M. Rwasa est issu du plus ancien mouvement rebelle du pays (Palipehutu-FNL), un des deux principaux groupes rebelles pendant la guerre civile. Aux yeux des Hutu, qui représentent 85% de la population, il a autant de légitimité à briguer la présidence que son rival du CNDD-FDD.

Le futur président, élu pour un mandat de sept ans, sera investi en août, à la fin du mandat de M. Nkurunziza. Ce dernier, élevé au rang de « guide suprême du patriotisme » en février par l’Assemblée nationale, restera le président du très influent Conseil des sages du parti.
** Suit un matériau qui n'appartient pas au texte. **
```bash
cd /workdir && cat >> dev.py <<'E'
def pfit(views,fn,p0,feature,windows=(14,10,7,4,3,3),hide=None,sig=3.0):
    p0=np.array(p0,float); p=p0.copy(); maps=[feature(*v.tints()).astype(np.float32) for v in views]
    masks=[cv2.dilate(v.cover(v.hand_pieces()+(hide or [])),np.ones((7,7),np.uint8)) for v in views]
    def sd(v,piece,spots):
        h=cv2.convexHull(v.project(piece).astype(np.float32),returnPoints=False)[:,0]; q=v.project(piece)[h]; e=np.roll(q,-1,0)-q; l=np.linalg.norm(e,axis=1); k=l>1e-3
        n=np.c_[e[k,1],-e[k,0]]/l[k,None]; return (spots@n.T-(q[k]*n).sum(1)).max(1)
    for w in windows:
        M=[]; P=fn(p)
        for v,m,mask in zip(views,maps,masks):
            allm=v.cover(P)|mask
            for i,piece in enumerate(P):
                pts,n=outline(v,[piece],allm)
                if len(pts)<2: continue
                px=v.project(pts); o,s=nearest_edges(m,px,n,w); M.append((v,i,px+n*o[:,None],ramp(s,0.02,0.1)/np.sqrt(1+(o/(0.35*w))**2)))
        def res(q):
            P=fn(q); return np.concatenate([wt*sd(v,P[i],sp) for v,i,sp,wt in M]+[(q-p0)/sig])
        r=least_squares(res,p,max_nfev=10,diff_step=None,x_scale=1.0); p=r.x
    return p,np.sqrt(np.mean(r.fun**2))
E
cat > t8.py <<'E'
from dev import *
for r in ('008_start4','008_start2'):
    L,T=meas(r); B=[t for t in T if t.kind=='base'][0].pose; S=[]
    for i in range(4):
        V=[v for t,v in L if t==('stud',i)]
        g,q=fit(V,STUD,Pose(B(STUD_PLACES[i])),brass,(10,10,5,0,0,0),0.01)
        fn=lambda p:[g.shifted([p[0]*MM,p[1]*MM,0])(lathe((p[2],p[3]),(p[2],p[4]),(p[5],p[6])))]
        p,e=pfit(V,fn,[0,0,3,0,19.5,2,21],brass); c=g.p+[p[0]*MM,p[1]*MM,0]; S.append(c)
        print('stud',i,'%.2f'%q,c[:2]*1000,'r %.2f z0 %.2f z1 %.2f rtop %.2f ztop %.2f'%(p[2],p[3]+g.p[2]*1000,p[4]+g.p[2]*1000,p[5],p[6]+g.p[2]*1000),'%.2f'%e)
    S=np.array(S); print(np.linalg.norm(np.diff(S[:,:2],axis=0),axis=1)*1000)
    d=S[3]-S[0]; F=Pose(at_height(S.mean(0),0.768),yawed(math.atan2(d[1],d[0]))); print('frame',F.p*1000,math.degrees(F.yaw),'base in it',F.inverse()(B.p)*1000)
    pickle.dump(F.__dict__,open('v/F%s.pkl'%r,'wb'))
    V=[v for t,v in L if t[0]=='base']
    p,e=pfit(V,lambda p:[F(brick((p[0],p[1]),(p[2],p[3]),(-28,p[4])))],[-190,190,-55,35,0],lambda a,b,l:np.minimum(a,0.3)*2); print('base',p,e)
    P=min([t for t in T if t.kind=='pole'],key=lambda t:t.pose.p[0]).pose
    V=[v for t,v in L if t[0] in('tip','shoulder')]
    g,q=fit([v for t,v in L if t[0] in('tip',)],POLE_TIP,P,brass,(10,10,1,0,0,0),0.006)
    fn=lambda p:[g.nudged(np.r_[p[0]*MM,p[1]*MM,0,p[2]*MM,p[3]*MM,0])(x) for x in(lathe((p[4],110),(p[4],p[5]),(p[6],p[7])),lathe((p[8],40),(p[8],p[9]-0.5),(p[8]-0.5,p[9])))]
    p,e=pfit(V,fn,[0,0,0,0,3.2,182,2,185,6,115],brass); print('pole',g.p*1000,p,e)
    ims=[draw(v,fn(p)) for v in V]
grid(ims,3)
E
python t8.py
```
Les observateurs de la vie politique burundaise ont relevé le fait que M. Rwasa avait mobilisé les foules, en quête de changement, pendant sa campagne.

D’autant que la crise politique s’est doublée d’une crise économique: le Burundi est classé parmi les trois pays les plus pauvres au monde selon la Banque mondiale, qui estime que 75% de la population vit en-dessous du seuil de pauvreté, contre 65% à l’arrivée au pouvoir de M. Nkurunziza en 2005.

Outre leur président, les quelque 5,1 millions de Burundais sont appelés à choisir députés et conseillers communaux. Ces derniers désigneront en juillet les membres du Sénat.

Les bureaux de vote devaient fermer à 14H00 GMT. Les résultats provisoires sont attendus lundi ou mardi, selon le porte-parole de la Céni.